Thirty Mississippi. Forty Mississippi. Still going.

Sixty Mississippi.

"Damn it," Jess whispered. She walked to the charger on her counter and picked up her phone. It felt heavy in her hand, weighted with the responsibility of what she was about to do. She wasn't a hero. She wasn't some kind of Good Samaritan who went around solving other people's problems. She was a tired girl who wanted to go to sleep but now couldn't because she was worried the weird kid next door might be hurting himself.

She dialed 911.

"911, what's your emergency?" The operator's voice was calm, professional, probably fielding calls from drunks and domestic disputes and people who'd locked themselves out of their cars.

"Yeah, hi," Jess said, keeping her voice low as if the guy next door could hear her through the wall. "I'm not sure if this is an emergency, but I'm hearing… concerning noises from my neighbor's apartment."

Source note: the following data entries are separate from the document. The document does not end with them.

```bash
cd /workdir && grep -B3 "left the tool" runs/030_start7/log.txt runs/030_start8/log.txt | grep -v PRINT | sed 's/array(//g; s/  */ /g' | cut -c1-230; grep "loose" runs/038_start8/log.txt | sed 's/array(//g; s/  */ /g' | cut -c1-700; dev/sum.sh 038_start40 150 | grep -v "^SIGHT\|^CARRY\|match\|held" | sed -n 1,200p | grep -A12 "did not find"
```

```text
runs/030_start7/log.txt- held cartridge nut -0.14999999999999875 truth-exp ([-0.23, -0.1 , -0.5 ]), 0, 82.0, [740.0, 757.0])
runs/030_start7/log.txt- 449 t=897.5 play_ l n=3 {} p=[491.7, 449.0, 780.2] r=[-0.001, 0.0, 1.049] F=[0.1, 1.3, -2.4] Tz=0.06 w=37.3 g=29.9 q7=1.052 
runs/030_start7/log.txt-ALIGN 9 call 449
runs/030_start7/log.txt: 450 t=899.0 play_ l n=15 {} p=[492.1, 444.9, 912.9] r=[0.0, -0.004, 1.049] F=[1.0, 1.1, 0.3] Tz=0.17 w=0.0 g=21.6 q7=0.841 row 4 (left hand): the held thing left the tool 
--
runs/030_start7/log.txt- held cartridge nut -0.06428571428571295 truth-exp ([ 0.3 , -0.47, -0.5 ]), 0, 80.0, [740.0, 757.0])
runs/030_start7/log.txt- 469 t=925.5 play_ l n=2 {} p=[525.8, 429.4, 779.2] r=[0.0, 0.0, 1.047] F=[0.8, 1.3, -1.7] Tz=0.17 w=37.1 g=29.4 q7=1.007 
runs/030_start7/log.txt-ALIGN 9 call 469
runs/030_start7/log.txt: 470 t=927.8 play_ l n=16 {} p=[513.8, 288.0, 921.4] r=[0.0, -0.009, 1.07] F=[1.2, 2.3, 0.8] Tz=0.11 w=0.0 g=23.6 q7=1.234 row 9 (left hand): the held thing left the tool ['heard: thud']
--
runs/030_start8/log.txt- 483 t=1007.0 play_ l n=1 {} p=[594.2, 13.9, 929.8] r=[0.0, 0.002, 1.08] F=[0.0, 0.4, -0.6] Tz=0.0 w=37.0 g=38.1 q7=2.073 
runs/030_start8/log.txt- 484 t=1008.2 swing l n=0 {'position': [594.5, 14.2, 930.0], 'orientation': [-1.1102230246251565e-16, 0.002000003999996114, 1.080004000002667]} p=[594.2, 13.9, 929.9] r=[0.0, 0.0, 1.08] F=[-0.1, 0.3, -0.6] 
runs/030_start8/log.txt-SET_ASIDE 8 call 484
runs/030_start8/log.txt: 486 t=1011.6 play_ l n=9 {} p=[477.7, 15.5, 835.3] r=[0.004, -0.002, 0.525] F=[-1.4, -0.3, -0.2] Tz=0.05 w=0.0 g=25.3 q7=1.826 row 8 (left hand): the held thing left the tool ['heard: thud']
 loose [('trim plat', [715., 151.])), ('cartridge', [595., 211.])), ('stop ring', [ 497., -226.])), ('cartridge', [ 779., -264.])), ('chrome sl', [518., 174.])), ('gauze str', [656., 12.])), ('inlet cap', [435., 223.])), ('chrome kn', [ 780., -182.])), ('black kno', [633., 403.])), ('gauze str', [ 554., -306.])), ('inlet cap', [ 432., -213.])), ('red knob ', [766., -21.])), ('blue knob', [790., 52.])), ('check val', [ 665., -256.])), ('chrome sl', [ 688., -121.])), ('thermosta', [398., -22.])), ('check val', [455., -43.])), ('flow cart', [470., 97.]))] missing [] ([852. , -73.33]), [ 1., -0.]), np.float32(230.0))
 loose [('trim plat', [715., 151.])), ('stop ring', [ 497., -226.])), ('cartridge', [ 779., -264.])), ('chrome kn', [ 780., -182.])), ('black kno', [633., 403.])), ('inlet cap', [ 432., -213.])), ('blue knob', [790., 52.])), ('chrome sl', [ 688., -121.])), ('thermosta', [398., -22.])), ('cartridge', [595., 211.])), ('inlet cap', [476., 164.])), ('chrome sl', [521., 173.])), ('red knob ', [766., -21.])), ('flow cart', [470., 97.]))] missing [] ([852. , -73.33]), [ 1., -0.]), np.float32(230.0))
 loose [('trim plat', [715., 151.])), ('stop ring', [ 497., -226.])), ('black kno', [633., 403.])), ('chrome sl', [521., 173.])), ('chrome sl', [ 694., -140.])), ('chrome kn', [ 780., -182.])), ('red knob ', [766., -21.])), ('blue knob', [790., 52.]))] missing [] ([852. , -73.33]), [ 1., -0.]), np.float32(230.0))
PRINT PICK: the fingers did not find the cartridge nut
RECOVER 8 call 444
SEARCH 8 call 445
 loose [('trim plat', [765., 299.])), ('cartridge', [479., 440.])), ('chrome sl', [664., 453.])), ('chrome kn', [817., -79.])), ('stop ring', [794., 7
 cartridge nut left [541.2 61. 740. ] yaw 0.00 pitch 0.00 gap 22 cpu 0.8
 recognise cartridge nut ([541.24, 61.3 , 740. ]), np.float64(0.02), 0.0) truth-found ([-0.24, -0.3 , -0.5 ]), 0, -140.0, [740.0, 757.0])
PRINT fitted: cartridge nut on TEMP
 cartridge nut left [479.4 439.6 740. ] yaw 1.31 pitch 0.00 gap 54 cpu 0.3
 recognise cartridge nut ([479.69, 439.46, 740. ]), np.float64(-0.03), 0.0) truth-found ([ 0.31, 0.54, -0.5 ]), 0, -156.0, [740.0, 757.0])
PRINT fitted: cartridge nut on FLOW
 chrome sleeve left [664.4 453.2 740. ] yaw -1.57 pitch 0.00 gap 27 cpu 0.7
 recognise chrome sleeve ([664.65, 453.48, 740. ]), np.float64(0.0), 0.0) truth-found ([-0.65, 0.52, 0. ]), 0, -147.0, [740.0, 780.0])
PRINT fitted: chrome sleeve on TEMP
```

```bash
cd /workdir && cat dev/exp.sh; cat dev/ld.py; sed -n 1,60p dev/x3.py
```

"Can you describe what you're hearing, sir?"

Jess described it, sticking to the facts, trying to strip away the weirdness while still conveying the seriousness. A loud scream at approximately 5:50 AM. Shouting that included threats against someone specific—she spelled out "Exheltor" feeling ridiculous as she did it. A very loud thud that sounded like something hitting a wall. Cries of pain. Extended sobbing that had been ongoing for several minutes.

"Are you still hearing the sounds now?" the operator asked.

Jess pressed her ear closer to the wall. The crying had stopped. Everything was quiet, but it was a different kind of quiet than before. Less peaceful, more... ominous. Like the silence after something important had broken.

"No… it just stopped. It's quiet now."

"Ma'am, we'll send an officer to do a wellness check. It's better to be safe. What's your address?"

Jess gave it, spelling out the street name and providing her apartment number. A knot of guilt and relief tightened in her stomach. She'd done the responsible thing. The adult thing. The right thing, probably.

She'd also possibly just made her reclusive neighbor's life a living hell.

"The officers should be there within thirty to forty minutes," the operator said. "If you hear anything else concerning before they arrive, please call back."

Jess ended the call and finally looked down at her ruined peanut butter toast. Her appetite was gone, replaced by a churning anxiety that had nothing to do with too much caffeine. She dumped the bread in the trash and shuffled toward her bedroom, the silence from next door following her like a shadow.

As she passed the shared wall, she paused and listened one more time. Nothing. Dead silence. It was almost worse than the crying had been.

She tried to sleep, but every time she started to drift off, her brain would replay the sequence: the rage, the impact, the pain, the despair. By the time she heard the distinct sound of heavy knocking on a door down the hall, followed by a muffled, authoritative voice saying "Police! Open up, please," she was wide awake and staring at the ceiling.

Jess pulled her pillow over her head. She was definitely the villain in her neighbor's story now. The nosy asshole who called the cops instead of minding her own business. But as she replayed the scream, the raw pain in that cry, the hopeless sobbing that had gone on and on, she thought: Maybe it was the right kind of villainy.

She just hoped the kid was okay. And that, whatever his deal was, it didn't involve any kind of weapons collection. Because honestly, after the "entrails" comment, Jess wasn't entirely sure what she might have gotten herself into.